What has changed: the slice of search traffic flowing through Copilot, ChatGPT search, and Bing-integrated AI has tipped enough that the impression side of the math is less dismissive than it used to be. Microsoft's ad revenue grew 13.4 percent between 2024 and 2025, which is not nothing. The NCA import is Microsoft betting that PMax advertisers running the AI Max migration will finally test the platform as a secondary channel now that the switching cost just collapsed.

From what I've seen, this isn't a reason to shift budget off Google. Run a 90-day parallel test on Microsoft using a campaign clone you're already rebuilding anyway. The marginal effort is low. The downside is a few hours and some spend that would have gone somewhere else. Our earlier take on the AI Max transition math itself still holds on the Google side, but now you have a second place to run the same rebuilt campaign.

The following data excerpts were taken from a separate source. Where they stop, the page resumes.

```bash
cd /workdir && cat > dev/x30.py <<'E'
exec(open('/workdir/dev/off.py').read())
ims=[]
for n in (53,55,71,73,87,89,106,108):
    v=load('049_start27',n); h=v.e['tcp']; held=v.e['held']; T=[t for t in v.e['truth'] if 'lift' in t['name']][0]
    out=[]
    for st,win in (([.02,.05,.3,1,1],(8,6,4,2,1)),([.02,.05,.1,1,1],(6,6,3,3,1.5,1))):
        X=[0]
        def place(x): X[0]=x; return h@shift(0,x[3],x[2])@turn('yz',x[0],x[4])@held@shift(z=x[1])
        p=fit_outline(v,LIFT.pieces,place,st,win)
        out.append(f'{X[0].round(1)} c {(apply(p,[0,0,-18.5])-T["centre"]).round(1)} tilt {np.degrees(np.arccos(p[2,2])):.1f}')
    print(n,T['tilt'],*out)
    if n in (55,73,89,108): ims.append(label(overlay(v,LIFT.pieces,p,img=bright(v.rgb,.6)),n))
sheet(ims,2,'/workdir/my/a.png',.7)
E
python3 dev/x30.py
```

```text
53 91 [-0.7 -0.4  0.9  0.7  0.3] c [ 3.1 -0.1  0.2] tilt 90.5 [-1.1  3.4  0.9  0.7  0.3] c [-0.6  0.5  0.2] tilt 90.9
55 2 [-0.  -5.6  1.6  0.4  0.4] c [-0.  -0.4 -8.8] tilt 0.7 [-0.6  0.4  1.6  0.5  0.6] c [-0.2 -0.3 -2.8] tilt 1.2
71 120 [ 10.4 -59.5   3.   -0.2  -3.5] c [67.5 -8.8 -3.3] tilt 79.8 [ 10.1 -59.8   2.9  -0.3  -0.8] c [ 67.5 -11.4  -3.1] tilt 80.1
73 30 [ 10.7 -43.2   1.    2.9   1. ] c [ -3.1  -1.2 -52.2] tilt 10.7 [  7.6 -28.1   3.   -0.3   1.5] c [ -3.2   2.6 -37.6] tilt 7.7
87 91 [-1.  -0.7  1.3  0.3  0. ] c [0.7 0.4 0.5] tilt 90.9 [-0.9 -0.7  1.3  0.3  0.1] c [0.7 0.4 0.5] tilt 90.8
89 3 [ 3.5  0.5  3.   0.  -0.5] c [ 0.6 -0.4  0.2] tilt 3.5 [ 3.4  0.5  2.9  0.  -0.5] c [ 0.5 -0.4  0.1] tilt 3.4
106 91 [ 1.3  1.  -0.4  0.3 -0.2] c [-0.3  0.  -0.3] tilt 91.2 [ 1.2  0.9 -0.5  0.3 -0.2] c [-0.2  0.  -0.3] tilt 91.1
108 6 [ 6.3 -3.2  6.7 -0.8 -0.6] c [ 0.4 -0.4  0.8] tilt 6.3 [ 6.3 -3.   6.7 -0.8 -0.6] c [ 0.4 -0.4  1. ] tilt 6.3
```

If you're already rebuilding, do these five things by Friday

A short list, because most teams don't have three weeks to sit with it:

  1. Pull the NCA-enabled PMax campaign from Google that you're migrating to AI Max. Clone it with the Microsoft import tool today, not after the September deadline. The lift is a few clicks now; it will be a full rebuild if you wait.
  2. Set the NCA conversion value at a minimum of 30 percent of your average sale. If you already set it higher in Google, keep the higher value on Microsoft.
  3. Upload customer match lists natively on Microsoft. The import will not do it, and leaving it empty is worse than spending 30 minutes doing it manually.
  4. Give it three weeks of learning with 25 percent of what you're currently spending on Google. Don't make any cut or scale decision inside the learning window.
  5. Check the new Final URL report at week two to see if spend is landing on pages you want. That's where PMax on a new platform quietly wanders, and the Final URL report is how you catch it.

Microsoft didn't build this import because it wanted to be helpful during the AI Max transition. It built it because Google just opened the largest window in five years where PMax advertisers are looking at their account structure with fresh eyes. My guess: Microsoft converts maybe 8 to 12 percent of serious PMax accounts into a real second-rail test by Q4. Whether any of those tests survive the learning window is the only question that actually matters.